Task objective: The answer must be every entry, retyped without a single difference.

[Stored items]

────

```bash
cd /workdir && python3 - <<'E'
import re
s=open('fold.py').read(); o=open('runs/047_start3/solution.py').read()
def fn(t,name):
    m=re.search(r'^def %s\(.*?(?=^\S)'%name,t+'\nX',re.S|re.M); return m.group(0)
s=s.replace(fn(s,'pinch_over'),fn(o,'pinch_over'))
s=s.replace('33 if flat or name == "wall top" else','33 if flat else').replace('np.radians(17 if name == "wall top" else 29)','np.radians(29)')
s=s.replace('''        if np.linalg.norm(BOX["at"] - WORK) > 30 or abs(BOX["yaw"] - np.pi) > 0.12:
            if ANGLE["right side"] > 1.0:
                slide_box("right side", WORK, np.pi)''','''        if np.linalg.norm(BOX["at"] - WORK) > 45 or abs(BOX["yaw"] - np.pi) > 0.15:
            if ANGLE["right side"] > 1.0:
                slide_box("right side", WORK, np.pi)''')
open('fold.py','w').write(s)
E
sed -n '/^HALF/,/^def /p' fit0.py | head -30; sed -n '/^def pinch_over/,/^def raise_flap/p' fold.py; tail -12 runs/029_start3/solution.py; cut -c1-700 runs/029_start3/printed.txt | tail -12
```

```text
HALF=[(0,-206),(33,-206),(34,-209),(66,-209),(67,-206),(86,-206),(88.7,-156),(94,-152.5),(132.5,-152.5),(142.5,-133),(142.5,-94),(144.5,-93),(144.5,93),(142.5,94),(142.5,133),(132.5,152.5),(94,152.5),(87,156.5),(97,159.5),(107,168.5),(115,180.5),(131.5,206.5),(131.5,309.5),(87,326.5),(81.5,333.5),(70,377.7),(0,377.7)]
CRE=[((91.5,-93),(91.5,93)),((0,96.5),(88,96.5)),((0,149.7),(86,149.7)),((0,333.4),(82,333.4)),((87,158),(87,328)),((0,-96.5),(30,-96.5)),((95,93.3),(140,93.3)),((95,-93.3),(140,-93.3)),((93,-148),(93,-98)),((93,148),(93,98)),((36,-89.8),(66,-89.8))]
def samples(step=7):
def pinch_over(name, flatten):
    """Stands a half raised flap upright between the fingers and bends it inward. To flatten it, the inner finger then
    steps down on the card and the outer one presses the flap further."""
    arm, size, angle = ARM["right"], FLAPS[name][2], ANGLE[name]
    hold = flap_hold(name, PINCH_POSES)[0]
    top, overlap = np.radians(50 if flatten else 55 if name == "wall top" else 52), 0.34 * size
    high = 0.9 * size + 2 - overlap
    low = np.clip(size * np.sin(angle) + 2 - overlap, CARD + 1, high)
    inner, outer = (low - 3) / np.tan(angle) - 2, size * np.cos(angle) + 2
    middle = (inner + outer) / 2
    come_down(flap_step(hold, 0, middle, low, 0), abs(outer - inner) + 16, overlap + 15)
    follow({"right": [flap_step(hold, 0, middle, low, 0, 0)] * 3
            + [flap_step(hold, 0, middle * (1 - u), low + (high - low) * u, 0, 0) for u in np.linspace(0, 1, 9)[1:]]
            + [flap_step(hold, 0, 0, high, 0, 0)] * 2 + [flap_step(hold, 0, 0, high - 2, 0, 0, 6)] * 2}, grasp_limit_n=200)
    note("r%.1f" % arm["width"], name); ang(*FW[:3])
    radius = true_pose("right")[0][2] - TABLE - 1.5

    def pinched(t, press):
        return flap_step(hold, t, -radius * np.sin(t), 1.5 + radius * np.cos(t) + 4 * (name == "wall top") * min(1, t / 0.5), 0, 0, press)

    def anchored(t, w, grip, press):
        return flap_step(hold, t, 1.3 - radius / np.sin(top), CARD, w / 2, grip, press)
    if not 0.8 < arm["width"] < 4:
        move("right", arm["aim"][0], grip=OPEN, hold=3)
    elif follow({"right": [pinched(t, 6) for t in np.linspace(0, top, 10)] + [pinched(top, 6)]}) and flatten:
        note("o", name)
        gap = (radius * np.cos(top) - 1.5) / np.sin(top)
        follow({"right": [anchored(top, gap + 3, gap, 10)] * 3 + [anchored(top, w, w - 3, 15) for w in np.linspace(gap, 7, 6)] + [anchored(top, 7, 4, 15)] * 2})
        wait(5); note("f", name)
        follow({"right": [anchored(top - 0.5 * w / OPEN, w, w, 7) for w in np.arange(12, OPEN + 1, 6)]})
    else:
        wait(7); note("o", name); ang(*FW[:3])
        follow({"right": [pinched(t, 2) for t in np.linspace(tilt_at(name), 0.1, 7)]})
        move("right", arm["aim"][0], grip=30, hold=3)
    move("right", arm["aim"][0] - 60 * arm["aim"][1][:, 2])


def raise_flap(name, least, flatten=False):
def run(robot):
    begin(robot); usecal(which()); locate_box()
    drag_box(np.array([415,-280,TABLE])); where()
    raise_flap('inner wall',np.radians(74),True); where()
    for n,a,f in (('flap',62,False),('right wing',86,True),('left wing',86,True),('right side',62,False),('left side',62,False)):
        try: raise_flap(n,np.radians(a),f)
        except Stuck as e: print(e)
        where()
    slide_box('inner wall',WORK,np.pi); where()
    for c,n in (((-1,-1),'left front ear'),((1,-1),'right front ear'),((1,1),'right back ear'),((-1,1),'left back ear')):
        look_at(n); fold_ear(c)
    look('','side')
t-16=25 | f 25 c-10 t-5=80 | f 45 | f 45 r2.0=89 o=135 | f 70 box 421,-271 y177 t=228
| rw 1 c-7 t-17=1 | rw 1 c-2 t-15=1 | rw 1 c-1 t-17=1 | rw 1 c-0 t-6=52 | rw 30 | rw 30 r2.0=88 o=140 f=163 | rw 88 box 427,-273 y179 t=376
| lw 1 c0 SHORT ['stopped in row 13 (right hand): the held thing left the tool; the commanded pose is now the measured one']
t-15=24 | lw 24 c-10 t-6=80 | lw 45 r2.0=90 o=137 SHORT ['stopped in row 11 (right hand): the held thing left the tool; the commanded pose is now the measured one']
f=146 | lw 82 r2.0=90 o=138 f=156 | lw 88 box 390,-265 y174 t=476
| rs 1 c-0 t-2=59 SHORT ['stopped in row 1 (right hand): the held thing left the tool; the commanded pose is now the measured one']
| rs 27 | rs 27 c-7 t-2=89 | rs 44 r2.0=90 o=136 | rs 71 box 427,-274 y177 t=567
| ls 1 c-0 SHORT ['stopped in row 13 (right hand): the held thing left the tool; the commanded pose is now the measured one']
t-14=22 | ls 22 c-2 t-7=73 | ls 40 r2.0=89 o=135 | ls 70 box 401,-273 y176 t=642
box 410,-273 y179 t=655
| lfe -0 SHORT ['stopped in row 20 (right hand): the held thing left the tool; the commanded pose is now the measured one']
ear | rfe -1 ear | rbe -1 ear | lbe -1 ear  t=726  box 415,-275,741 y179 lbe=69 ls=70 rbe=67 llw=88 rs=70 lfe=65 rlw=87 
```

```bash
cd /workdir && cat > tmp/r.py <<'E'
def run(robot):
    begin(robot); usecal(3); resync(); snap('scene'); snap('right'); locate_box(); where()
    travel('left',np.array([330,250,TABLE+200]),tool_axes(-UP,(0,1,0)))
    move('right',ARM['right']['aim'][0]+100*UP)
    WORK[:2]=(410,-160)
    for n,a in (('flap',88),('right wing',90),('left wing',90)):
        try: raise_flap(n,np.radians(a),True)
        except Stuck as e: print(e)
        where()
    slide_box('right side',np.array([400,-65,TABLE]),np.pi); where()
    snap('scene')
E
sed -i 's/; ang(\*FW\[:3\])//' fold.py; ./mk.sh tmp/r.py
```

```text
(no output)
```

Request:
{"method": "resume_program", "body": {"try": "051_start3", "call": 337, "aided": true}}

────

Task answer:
```bash
cd /workdir && python3 - <<'E'
import re
s=open('fold.py').read(); o=open('runs/047_start3/solution.py').read()
def fn(t,name):
    m=re.search(r'^def %s\(.*?(?=^\S)'%name,t+'\nX',re.S|re.M); return m.group(0)
s=s.replace(fn(s,'pinch_over'),fn(o,'pinch_over'))
s=s.replace('33 if flat or name == "wall top" else','33 if flat else').replace('np.radians(17 if name == "wall top" else 29)','np.radians(29)')
s=s.replace('''        if np.linalg.norm(BOX["at"] - WORK) > 30 or abs(BOX["yaw"] - np.pi) > 0.12:
            if ANGLE["right side"] > 1.0:
                slide_box("right side", WORK, np.pi)''','''        if np.linalg.norm(BOX["at"] - WORK) > 45 or abs(BOX["yaw"] - np.pi) > 0.15:
            if ANGLE["right side"] > 1.0:
                slide_box("right side", WORK, np.pi)''')
open('fold.py','w').write(s)
E
sed -n '/^HALF/,/^def /p' fit0.py | head -30; sed -n '/^def pinch_over/,/^def raise_flap/p' fold.py; tail -12 runs/029_start3/solution.py; cut -c1-700 runs/029_start3/printed.txt | tail -12
```

```text
HALF=[(0,-206),(33,-206),(34,-209),(66,-209),(67,-206),(86,-206),(88.7,-156),(94,-152.5),(132.5,-152.5),(142.5,-133),(142.5,-94),(144.5,-93),(144.5,93),(142.5,94),(142.5,133),(132.5,152.5),(94,152.5),(87,156.5),(97,159.5),(107,168.5),(115,180.5),(131.5,206.5),(131.5,309.5),(87,326.5),(81.5,333.5),(70,377.7),(0,377.7)]
CRE=[((91.5,-93),(91.5,93)),((0,96.5),(88,96.5)),((0,149.7),(86,149.7)),((0,333.4),(82,333.4)),((87,158),(87,328)),((0,-96.5),(30,-96.5)),((95,93.3),(140,93.3)),((95,-93.3),(140,-93.3)),((93,-148),(93,-98)),((93,148),(93,98)),((36,-89.8),(66,-89.8))]
def samples(step=7):
def pinch_over(name, flatten):
    """Stands a half raised flap upright between the fingers and bends it inward. To flatten it, the inner finger then
    steps down on the card and the outer one presses the flap further."""
    arm, size, angle = ARM["right"], FLAPS[name][2], ANGLE[name]
    hold = flap_hold(name, PINCH_POSES)[0]
    top, overlap = np.radians(50 if flatten else 55 if name == "wall top" else 52), 0.34 * size
    high = 0.9 * size + 2 - overlap
    low = np.clip(size * np.sin(angle) + 2 - overlap, CARD + 1, high)
    inner, outer = (low - 3) / np.tan(angle) - 2, size * np.cos(angle) + 2
    middle = (inner + outer) / 2
    come_down(flap_step(hold, 0, middle, low, 0), abs(outer - inner) + 16, overlap + 15)
    follow({"right": [flap_step(hold, 0, middle, low, 0, 0)] * 3
            + [flap_step(hold, 0, middle * (1 - u), low + (high - low) * u, 0, 0) for u in np.linspace(0, 1, 9)[1:]]
            + [flap_step(hold, 0, 0, high, 0, 0)] * 2 + [flap_step(hold, 0, 0, high - 2, 0, 0, 6)] * 2}, grasp_limit_n=200)
    note("r%.1f" % arm["width"], name); ang(*FW[:3])
    radius = true_pose("right")[0][2] - TABLE - 1.5

    def pinched(t, press):
        return flap_step(hold, t, -radius * np.sin(t), 1.5 + radius * np.cos(t) + 4 * (name == "wall top") * min(1, t / 0.5), 0, 0, press)

    def anchored(t, w, grip, press):
        return flap_step(hold, t, 1.3 - radius / np.sin(top), CARD, w / 2, grip, press)
    if not 0.8 < arm["width"] < 4:
        move("right", arm["aim"][0], grip=OPEN, hold=3)
    elif follow({"right": [pinched(t, 6) for t in np.linspace(0, top, 10)] + [pinched(top, 6)]}) and flatten:
        note("o", name)
        gap = (radius * np.cos(top) - 1.5) / np.sin(top)
        follow({"right": [anchored(top, gap + 3, gap, 10)] * 3 + [anchored(top, w, w - 3, 15) for w in np.linspace(gap, 7, 6)] + [anchored(top, 7, 4, 15)] * 2})
        wait(5); note("f", name)
        follow({"right": [anchored(top - 0.5 * w / OPEN, w, w, 7) for w in np.arange(12, OPEN + 1, 6)]})
    else:
        wait(7); note("o", name); ang(*FW[:3])
        follow({"right": [pinched(t, 2) for t in np.linspace(tilt_at(name), 0.1, 7)]})
        move("right", arm["aim"][0], grip=30, hold=3)
    move("right", arm["aim"][0] - 60 * arm["aim"][1][:, 2])


def raise_flap(name, least, flatten=False):
def run(robot):
    begin(robot); usecal(which()); locate_box()
    drag_box(np.array([415,-280,TABLE])); where()
    raise_flap('inner wall',np.radians(74),True); where()
    for n,a,f in (('flap',62,False),('right wing',86,True),('left wing',86,True),('right side',62,False),('left side',62,False)):
        try: raise_flap(n,np.radians(a),f)
        except Stuck as e: print(e)
        where()
    slide_box('inner wall',WORK,np.pi); where()
    for c,n in (((-1,-1),'left front ear'),((1,-1),'right front ear'),((1,1),'right back ear'),((-1,1),'left back ear')):
        look_at(n); fold_ear(c)
    look('','side')
t-16=25 | f 25 c-10 t-5=80 | f 45 | f 45 r2.0=89 o=135 | f 70 box 421,-271 y177 t=228
| rw 1 c-7 t-17=1 | rw 1 c-2 t-15=1 | rw 1 c-1 t-17=1 | rw 1 c-0 t-6=52 | rw 30 | rw 30 r2.0=88 o=140 f=163 | rw 88 box 427,-273 y179 t=376
| lw 1 c0 SHORT ['stopped in row 13 (right hand): the held thing left the tool; the commanded pose is now the measured one']
t-15=24 | lw 24 c-10 t-6=80 | lw 45 r2.0=90 o=137 SHORT ['stopped in row 11 (right hand): the held thing left the tool; the commanded pose is now the measured one']
f=146 | lw 82 r2.0=90 o=138 f=156 | lw 88 box 390,-265 y174 t=476
| rs 1 c-0 t-2=59 SHORT ['stopped in row 1 (right hand): the held thing left the tool; the commanded pose is now the measured one']
| rs 27 | rs 27 c-7 t-2=89 | rs 44 r2.0=90 o=136 | rs 71 box 427,-274 y177 t=567
| ls 1 c-0 SHORT ['stopped in row 13 (right hand): the held thing left the tool; the commanded pose is now the measured one']
t-14=22 | ls 22 c-2 t-7=73 | ls 40 r2.0=89 o=135 | ls 70 box 401,-273 y176 t=642
box 410,-273 y179 t=655
| lfe -0 SHORT ['stopped in row 20 (right hand): the held thing left the tool; the commanded pose is now the measured one']
ear | rfe -1 ear | rbe -1 ear | lbe -1 ear  t=726  box 415,-275,741 y179 lbe=69 ls=70 rbe=67 llw=88 rs=70 lfe=65 rlw=87 
```

```bash
cd /workdir && cat > tmp/r.py <<'E'
def run(robot):
    begin(robot); usecal(3); resync(); snap('scene'); snap('right'); locate_box(); where()
    travel('left',np.array([330,250,TABLE+200]),tool_axes(-UP,(0,1,0)))
    move('right',ARM['right']['aim'][0]+100*UP)
    WORK[:2]=(410,-160)
    for n,a in (('flap',88),('right wing',90),('left wing',90)):
        try: raise_flap(n,np.radians(a),True)
        except Stuck as e: print(e)
        where()
    slide_box('right side',np.array([400,-65,TABLE]),np.pi); where()
    snap('scene')
E
sed -i 's/; ang(\*FW\[:3\])//' fold.py; ./mk.sh tmp/r.py
```

```text
(no output)
```

Request:
{"method": "resume_program", "body": {"try": "051_start3", "call": 337, "aided": true}}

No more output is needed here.